Как по команде, мы уставились на небо. По небу плыла розовая радуга, то появляясь, то исчезая за облаками.
На днях Ольга Владимировна собрала весь коллектив Большого дворца у себя в кабинете и показала нам мятый тетрадный листок, на котором размашистым почерком было написано следующее:
«Я,  Борцев Петр Егорович, передаю все, что осталось после меня в комнате, прямо по коридору и направо Государственному музею - заповеднику Ораниенбаум. Все эти вещи я искал и собирал всю свою жизнь: вазу с драконами я нашел десять лет назад в пруду у Рябиновой аллеи, статуэтки в засыпанном старом колодце, что перед лесопарком. Многое, в основном иконы, я выкупил у старожил Ораниенбаума. Если какие-то вещи окажутся поврежденными, прошу меня извинить но могу сказать точно,  если бы я их не нашел, долго бы они не просуществовали. Простите так же, что я отдаю вам все эти вещи только сейчас. Я ими жил. В этих предметах по крупицам собрана вся моя жизнь. Остаюсь всегда ваш. Борцев П. Е.»

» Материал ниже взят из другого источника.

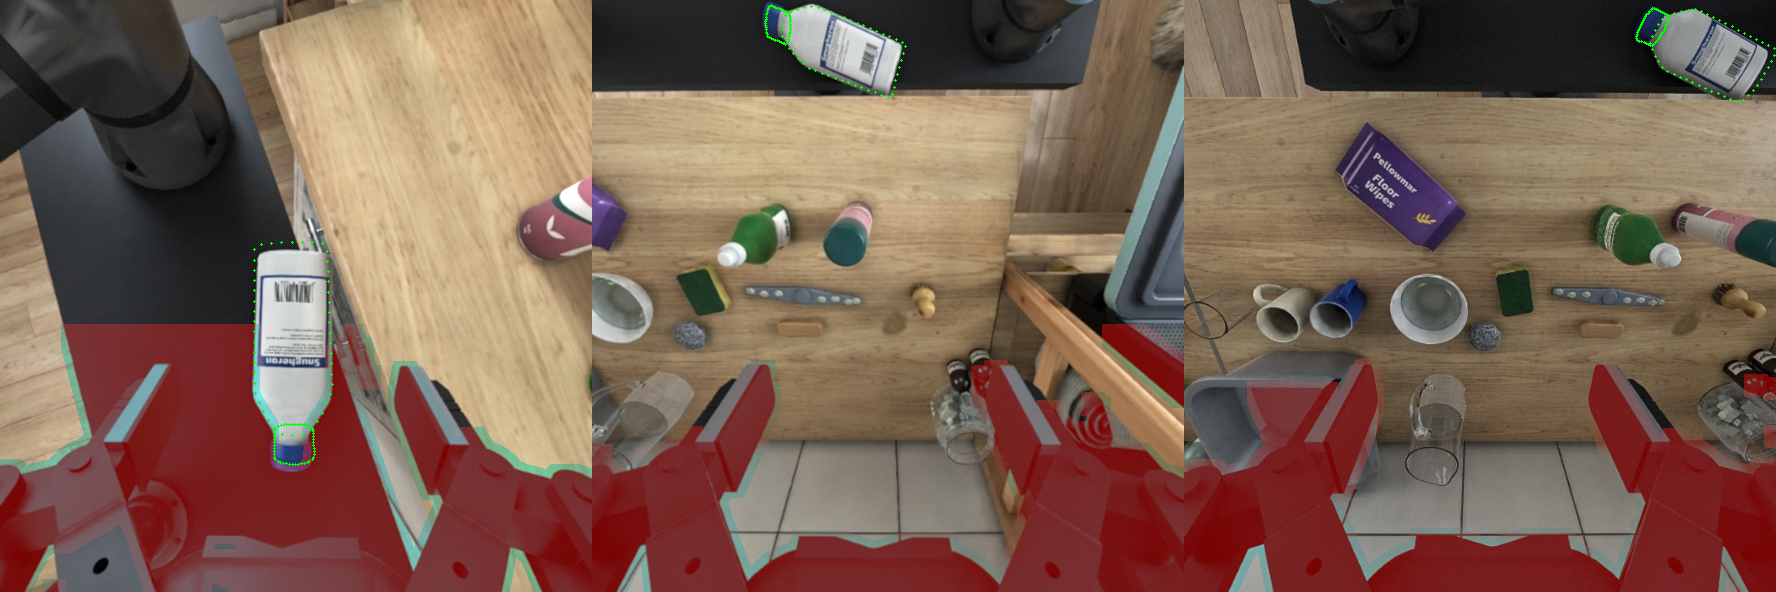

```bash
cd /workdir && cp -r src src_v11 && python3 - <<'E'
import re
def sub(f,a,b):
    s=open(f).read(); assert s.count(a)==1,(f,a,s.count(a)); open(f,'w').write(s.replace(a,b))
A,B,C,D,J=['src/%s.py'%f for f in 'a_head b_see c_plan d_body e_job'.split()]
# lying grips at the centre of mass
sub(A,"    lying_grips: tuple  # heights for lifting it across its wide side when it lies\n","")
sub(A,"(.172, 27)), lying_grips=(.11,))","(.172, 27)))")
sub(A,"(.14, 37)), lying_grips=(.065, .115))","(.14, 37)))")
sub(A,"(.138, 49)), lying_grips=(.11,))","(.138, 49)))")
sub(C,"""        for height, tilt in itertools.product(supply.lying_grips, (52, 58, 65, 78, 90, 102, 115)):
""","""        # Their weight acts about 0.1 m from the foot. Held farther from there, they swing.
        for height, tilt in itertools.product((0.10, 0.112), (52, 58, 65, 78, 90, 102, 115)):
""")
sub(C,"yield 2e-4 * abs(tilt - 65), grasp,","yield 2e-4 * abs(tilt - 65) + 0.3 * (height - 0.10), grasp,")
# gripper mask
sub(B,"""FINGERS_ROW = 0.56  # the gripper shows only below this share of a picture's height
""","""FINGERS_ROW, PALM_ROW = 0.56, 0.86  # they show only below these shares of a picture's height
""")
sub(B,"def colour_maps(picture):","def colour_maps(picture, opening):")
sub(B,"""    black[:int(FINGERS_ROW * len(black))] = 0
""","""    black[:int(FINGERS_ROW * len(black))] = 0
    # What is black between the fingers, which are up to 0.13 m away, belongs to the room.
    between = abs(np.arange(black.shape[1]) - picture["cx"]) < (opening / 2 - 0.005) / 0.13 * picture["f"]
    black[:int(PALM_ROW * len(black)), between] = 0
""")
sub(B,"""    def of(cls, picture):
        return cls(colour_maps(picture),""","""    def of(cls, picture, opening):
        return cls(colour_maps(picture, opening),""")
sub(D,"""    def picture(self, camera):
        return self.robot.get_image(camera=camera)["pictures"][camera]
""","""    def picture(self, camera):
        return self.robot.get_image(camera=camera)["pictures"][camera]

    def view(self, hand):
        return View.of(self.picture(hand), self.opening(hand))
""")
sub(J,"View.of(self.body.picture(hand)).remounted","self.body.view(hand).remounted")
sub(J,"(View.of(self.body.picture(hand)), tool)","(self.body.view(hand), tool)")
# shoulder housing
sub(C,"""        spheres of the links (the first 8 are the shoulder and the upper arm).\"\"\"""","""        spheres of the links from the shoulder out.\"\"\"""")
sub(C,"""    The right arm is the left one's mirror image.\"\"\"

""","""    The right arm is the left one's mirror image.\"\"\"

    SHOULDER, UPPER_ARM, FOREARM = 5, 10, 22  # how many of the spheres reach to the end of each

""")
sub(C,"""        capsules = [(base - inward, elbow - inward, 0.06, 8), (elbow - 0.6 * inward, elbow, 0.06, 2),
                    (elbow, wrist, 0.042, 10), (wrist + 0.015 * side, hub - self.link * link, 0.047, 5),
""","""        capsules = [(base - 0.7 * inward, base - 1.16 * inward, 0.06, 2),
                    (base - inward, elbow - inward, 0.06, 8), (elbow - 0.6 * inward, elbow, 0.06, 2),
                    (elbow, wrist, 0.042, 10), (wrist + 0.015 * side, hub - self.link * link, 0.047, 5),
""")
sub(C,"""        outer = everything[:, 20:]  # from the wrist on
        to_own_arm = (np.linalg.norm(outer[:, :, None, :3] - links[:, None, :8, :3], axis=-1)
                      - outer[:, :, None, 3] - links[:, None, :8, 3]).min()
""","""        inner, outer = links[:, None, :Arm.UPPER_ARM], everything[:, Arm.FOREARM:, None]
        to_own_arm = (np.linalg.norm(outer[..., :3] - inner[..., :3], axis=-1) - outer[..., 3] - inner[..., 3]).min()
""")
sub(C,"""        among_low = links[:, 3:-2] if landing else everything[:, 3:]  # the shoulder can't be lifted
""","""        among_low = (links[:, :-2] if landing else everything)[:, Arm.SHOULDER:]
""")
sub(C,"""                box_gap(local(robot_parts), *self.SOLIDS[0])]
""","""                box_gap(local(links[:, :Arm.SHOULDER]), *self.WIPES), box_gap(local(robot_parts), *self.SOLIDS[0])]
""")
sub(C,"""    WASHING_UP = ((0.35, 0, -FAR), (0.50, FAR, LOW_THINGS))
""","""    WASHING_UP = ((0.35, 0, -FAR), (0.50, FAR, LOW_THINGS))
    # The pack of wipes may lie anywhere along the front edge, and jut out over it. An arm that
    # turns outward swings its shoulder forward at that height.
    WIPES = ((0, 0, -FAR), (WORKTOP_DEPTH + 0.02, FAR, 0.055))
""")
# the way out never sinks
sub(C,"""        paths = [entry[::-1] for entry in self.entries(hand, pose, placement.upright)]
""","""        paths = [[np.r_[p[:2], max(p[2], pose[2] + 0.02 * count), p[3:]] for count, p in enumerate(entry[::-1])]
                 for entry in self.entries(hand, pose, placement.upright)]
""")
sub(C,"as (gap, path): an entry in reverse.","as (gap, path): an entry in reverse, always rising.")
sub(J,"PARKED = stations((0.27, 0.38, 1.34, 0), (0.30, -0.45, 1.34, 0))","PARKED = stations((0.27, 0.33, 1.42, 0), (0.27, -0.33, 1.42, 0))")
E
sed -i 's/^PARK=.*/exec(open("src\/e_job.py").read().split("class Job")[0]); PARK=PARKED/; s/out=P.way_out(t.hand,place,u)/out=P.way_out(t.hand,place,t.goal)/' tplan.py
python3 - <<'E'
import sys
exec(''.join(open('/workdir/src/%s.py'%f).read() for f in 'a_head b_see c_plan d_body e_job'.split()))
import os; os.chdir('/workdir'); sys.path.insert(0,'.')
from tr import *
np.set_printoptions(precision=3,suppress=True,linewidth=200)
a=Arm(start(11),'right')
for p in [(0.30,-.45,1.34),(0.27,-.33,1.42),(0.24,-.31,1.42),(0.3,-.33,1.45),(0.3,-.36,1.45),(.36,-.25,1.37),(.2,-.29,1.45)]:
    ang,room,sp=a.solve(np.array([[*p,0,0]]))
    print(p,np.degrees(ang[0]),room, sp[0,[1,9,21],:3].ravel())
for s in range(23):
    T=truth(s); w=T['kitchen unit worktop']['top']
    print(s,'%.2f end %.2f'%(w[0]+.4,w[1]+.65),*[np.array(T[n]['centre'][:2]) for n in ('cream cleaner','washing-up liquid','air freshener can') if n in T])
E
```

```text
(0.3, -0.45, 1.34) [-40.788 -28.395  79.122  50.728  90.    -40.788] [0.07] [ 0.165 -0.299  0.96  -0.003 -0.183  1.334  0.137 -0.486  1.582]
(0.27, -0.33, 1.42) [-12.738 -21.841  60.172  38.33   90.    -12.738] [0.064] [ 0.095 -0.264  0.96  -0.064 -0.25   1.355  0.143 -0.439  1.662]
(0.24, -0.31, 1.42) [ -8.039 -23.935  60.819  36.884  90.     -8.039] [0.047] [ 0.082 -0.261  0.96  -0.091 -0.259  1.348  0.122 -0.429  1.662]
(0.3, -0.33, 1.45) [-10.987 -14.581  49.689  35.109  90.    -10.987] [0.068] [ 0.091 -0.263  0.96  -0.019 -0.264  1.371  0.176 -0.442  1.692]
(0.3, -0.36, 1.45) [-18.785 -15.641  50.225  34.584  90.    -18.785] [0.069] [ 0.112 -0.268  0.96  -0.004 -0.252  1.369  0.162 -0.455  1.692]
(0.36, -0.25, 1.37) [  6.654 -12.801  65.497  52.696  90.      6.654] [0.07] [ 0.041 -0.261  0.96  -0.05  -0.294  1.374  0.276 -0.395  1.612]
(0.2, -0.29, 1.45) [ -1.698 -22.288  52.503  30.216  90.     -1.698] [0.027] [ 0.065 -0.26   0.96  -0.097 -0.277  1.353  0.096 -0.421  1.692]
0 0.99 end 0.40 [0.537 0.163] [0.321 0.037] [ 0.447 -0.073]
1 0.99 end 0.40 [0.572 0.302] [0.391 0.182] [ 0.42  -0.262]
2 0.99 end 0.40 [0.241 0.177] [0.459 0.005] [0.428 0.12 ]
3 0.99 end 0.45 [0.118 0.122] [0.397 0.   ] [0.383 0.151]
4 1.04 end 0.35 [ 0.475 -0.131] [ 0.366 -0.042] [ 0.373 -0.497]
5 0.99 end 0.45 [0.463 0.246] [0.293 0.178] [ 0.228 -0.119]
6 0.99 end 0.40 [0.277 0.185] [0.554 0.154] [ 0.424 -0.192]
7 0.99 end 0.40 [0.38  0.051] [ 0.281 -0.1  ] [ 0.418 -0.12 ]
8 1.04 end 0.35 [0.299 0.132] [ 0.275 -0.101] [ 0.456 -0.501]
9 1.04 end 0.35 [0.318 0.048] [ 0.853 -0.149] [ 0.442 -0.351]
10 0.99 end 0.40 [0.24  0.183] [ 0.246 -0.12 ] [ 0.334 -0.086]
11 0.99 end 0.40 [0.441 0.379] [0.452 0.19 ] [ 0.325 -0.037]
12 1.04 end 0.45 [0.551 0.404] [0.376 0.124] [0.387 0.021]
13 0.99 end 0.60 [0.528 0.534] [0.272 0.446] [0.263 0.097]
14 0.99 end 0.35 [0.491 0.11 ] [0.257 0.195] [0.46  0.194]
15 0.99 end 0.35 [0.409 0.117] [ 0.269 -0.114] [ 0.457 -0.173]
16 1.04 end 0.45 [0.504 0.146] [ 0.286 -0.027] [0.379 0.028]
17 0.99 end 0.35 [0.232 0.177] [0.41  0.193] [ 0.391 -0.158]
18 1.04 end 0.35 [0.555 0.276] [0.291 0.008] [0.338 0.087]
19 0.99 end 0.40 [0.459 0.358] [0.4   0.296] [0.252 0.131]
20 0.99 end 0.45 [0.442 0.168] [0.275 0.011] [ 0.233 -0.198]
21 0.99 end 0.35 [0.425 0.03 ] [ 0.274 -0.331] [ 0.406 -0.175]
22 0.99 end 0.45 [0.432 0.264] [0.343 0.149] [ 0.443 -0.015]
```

Выставка «Историческая коллекция» длилась около двух лет. Все предметы попали к нам в отличном состоянии. Петр Егорович содержал их в складском помещении на свои деньги. В течение 35 лет он ухаживал за вазами и скульптурой, раз в год весной поздним вечером он мыл их, поливая из тоненького шланга теплой водой, затем насухо вытирал и относил вновь в свое хранилище. К образам кладовщик относился особенно бережно, приобретая розовые и белые праздничные свечи, которые горели перед ними и день и ночь.

1. 10.2004


Рецензии
Ну что же! Приступим. Конечно, это не Фолкнер...
Шучу. Все-таки я не критик и критикан. Я перво-наперво поэт. Хороший рассказ! Хорош своей невыдуманностью, простотой и бытийностью. И есть какая-то доброта в вашем повествовании. Она разлита в мелочах, на которые сразу и не обратишь внимание. Но они потом проступают после прочтения. У вашего рассказа есть послевкусие, которое остается от доброго многолетнего вина. Есть и интрига, которая медленно, но верно разворачивается. Есть и отношение автора к своему герою, которое тоже раскрывается не сразу, а постепенно. В общем, хорошо сделанный добротный рассказ со своей правдой и темой.